Take Shifts With Your Spouse, Friend, or Family Members

Not everyone has this luxury, but if you do and you feel comfortable enlisting the help of others, then do it. 

For many, the most obvious choice is childcare, but there are other options too, like:

  • Mowing the lawn or bailing hay
  • Mucking stalls
  • Cutting firewood
  • Washing clothes or dishes
  • Straightening up the house
  • Processing animals
  • Hunting (a lot of people are happy to hunt on your land in exchange for giving you the meat) \
  • Repairs on clothing, machinery, vehicles, or outbuildings

You may find some amazing people who want to help you out of the goodness of their hearts with nothing in return. They understand those early struggles of parenthood and just want to be a blessing to you. 

Others may be struggling too but still want to help out. For those situations, consider doubling up and swapping chores or activities. This is extra helpful if you’re neighbors! 

For example, one of you may do laundry for both houses while the other doubles their recipes to feed both families. Or one of you may do morning chores for both homesteads while the other takes the evening homestead chores.
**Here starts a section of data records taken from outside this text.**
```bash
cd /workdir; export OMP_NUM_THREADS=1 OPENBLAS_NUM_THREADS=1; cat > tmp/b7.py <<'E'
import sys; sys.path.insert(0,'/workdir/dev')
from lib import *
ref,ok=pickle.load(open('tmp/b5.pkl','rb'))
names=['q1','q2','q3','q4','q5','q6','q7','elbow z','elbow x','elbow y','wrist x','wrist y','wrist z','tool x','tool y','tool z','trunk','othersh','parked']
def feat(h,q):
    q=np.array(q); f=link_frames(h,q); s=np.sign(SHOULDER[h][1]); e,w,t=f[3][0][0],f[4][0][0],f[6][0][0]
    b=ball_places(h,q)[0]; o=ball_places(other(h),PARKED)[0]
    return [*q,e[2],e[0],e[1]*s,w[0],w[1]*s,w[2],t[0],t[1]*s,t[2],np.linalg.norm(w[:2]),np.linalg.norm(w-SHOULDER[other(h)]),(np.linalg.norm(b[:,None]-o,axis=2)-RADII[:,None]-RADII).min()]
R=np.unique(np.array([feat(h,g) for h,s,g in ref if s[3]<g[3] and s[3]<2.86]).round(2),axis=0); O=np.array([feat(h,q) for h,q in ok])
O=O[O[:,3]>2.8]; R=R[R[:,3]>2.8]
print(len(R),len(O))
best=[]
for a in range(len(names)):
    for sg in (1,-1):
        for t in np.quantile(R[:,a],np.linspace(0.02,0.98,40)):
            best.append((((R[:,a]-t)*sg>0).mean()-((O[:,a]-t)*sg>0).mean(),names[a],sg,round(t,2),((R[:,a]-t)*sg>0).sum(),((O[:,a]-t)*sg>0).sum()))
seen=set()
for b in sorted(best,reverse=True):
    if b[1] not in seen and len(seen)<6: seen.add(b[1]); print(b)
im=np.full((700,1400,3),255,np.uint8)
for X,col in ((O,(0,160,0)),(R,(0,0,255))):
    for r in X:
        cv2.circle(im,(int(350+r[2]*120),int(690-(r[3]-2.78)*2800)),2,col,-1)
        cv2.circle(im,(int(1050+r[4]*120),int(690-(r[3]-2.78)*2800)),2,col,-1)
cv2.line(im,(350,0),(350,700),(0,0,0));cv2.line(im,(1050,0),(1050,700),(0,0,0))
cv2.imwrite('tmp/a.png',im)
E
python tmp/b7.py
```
Maybe one weekend, you take all of the kids for a day or two, and next weekend they take all of the kids for an equal amount of time. 

And if there are more than two of you, life just got much easier! With three or more participating people, tasks are so much easier to share and care for. 

Figure out what each of you prefers, and then use your strengths to benefit you both (or the lot of you if you’re lucky). Your homestead does not have to be closed off or fully self-sufficient– in many ways, it is better to be community-sufficient instead! 

Find Fun “Open-Ended” Outdoor Toys

Sprinklers, sleds, scooters, shovels, bikes, excavators, water stations or kiddy pools, toy cars, and animals are all great starting places. But of course, sticks, rocks, leaves, and “junk” like wooden chairs, broken buckets, boards, old wooden spoons, and washtubs can be a lot of fun too. You’ll be surprised by how well small children can occupy themselves with the most ordinary items. 

Make Other Aspects of Your Life Simple

A lot of homesteading and child-rearing is complicated and time-consuming, and that is perfectly fine. There’s really a lot of joy that hides in these everyday mundane moments too, so don’t miss out. 

But that doesn’t stop the fact that you are probably exhausted and overwhelmed, which is why you should do whatever you can to simplify the other areas of your life, whenever possible. Here are some of the most prominent ones. 

Meal Plan, Meal Prep, Double Meals, or Create a Menu 

  • Meal planning is deciding what you want to eat before it’s time to cook (usually a week or month in advance). 
  • Meal prepping is deciding what you want to eat and then making that meal in advance, then refrigerating it or freezing it for later.
  • Double meals are just recipes that you double with the intention of putting the leftovers away in the freezer for a later, usually unspecified date. It’s a way of creating “instant” meals when you’re having a hard day. 
  • Homemade menus are just a list of foods that you typically have the ingredients on hand. You don’t have to preplan when you have the meal, but it really reduces your mental load by making it so you don’t have to remember all the foods you can make. For me, half the battle is remembering what I *CAN* make– the cooking is the easy part. Having a homemade menu reduces a lot of stress and anxiety for me. 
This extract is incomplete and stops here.